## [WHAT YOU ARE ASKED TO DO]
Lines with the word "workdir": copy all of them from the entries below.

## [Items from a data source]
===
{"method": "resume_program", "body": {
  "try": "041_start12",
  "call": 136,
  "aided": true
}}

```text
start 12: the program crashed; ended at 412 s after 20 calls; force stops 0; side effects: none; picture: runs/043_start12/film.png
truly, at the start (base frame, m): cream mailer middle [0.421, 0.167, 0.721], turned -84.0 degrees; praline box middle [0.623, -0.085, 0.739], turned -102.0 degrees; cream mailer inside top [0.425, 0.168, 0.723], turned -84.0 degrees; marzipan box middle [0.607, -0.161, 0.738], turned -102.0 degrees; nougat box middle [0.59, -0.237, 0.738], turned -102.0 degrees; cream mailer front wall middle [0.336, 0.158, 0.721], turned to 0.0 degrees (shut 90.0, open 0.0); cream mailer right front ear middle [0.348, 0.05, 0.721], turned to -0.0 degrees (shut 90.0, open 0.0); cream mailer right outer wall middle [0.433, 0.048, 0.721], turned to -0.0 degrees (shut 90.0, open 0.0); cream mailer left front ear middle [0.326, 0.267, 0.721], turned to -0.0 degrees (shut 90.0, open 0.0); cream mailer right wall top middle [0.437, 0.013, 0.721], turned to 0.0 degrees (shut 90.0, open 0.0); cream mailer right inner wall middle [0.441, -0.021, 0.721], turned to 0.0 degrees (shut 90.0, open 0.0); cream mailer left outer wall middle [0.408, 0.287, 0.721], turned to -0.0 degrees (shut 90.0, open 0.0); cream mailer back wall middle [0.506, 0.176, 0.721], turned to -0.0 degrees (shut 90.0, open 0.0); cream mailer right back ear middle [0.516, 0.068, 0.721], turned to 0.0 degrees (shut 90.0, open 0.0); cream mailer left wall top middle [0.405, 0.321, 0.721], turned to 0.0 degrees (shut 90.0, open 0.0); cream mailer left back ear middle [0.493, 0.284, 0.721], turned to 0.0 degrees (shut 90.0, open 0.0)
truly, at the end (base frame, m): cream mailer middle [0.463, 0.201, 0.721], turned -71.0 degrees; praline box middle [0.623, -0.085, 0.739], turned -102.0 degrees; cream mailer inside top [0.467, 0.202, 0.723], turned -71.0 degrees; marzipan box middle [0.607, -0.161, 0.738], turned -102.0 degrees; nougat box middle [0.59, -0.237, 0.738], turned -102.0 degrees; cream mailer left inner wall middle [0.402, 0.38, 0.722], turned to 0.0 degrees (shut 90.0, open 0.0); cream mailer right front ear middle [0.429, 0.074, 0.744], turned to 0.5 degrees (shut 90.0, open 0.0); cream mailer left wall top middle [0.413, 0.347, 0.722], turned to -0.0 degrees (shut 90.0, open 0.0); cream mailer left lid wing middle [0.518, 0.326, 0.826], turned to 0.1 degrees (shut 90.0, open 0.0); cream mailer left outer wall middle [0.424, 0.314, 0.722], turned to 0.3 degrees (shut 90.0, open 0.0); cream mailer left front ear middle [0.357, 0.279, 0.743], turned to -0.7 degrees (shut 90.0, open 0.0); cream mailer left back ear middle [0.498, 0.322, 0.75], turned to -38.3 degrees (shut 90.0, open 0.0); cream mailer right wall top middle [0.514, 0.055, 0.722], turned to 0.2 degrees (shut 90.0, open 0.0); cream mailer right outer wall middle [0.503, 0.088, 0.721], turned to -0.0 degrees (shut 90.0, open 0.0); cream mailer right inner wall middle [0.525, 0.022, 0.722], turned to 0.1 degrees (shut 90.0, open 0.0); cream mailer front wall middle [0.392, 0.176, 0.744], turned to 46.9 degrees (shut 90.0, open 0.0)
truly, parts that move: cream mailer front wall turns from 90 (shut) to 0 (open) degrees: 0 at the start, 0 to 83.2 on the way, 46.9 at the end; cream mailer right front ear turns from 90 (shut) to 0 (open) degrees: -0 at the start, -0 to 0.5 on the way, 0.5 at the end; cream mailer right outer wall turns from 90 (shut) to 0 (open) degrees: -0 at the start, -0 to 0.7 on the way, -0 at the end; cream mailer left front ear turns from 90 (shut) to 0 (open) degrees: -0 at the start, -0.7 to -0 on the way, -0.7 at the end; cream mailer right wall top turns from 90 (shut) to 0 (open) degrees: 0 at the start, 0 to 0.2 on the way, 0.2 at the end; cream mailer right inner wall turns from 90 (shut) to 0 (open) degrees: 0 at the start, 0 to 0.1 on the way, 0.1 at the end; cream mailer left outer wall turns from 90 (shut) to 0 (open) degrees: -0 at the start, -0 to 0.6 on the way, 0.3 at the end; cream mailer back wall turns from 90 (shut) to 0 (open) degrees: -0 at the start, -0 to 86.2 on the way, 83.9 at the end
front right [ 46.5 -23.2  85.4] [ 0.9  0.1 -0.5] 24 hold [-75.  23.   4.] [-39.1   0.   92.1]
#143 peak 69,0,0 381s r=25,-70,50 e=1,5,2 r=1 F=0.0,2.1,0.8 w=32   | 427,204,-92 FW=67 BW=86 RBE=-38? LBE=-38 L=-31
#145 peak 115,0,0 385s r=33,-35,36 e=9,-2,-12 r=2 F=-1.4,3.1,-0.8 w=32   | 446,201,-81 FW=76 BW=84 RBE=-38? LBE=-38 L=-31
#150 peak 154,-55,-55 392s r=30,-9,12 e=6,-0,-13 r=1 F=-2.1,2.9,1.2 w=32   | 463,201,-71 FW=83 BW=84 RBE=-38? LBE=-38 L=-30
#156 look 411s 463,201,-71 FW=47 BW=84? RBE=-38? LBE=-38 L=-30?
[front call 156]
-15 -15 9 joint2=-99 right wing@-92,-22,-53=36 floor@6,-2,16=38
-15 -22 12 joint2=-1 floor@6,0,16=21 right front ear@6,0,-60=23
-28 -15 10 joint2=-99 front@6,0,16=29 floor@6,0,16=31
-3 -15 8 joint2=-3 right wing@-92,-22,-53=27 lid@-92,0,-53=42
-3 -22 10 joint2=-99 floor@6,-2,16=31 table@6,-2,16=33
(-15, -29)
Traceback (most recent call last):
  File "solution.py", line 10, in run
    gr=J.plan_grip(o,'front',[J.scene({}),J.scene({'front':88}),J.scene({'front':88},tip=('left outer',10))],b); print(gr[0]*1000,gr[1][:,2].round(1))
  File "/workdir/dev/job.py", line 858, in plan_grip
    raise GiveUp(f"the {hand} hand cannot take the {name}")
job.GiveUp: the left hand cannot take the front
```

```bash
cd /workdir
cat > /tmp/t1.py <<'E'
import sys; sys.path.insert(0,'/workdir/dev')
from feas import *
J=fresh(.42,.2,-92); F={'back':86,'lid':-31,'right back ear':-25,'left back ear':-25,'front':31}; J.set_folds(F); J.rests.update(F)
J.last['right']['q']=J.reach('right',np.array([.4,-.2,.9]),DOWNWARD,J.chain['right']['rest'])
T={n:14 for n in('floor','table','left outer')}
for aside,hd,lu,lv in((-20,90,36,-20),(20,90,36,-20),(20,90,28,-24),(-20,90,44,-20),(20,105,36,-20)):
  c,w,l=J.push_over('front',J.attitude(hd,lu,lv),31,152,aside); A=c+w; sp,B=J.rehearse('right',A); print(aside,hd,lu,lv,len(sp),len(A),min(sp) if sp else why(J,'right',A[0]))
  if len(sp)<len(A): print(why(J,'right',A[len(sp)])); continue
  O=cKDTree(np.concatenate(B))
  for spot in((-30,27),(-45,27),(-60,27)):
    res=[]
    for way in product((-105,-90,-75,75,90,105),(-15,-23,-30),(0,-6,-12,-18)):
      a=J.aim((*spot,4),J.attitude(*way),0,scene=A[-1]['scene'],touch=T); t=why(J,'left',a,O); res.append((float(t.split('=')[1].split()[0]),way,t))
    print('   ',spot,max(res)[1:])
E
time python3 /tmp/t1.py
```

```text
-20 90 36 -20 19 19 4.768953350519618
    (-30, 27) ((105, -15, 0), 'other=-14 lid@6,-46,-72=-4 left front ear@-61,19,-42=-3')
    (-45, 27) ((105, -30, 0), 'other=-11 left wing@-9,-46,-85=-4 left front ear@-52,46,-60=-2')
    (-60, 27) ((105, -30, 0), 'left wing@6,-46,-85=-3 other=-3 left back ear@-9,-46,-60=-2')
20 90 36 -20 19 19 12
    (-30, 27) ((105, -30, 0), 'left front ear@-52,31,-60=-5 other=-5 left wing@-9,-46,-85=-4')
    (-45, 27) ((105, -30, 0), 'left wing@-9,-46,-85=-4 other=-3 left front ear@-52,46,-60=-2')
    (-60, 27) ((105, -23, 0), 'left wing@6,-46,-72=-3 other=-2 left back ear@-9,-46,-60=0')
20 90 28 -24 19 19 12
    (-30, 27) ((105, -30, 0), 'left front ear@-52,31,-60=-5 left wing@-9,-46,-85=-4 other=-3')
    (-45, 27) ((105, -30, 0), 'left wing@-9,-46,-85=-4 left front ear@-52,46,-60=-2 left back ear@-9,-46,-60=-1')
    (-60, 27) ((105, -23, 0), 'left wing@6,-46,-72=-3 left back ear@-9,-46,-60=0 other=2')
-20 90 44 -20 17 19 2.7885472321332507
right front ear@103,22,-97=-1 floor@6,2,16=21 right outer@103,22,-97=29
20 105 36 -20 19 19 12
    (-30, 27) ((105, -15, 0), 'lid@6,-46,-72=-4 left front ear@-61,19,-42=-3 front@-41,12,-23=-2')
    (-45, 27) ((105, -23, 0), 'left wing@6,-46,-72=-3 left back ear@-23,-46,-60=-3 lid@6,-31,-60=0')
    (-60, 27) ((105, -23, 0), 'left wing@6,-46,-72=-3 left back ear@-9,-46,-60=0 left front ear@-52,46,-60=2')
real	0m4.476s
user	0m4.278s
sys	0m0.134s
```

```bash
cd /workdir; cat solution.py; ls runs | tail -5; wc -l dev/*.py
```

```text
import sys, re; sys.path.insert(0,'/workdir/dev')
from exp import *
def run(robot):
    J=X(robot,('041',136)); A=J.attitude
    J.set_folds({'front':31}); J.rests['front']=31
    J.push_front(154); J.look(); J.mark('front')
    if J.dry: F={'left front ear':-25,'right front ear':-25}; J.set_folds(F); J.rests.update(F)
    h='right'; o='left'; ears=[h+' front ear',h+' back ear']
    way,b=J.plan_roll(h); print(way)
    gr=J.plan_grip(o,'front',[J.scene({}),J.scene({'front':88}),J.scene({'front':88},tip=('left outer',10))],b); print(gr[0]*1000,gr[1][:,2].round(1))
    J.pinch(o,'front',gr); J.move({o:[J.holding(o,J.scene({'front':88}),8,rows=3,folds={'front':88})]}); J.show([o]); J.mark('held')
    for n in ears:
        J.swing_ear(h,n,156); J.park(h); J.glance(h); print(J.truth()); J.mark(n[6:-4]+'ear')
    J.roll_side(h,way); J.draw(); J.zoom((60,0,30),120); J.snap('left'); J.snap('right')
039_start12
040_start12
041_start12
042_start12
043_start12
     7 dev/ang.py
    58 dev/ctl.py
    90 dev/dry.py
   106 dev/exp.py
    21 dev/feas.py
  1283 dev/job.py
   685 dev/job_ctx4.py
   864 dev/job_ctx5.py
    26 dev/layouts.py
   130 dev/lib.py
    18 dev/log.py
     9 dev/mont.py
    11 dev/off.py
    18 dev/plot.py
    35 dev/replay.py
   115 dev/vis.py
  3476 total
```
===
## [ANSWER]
  File "/workdir/dev/job.py", line 858, in plan_grip
cd /workdir
import sys; sys.path.insert(0,'/workdir/dev')
cd /workdir; cat solution.py; ls runs | tail -5; wc -l dev/*.py
import sys, re; sys.path.insert(0,'/workdir/dev')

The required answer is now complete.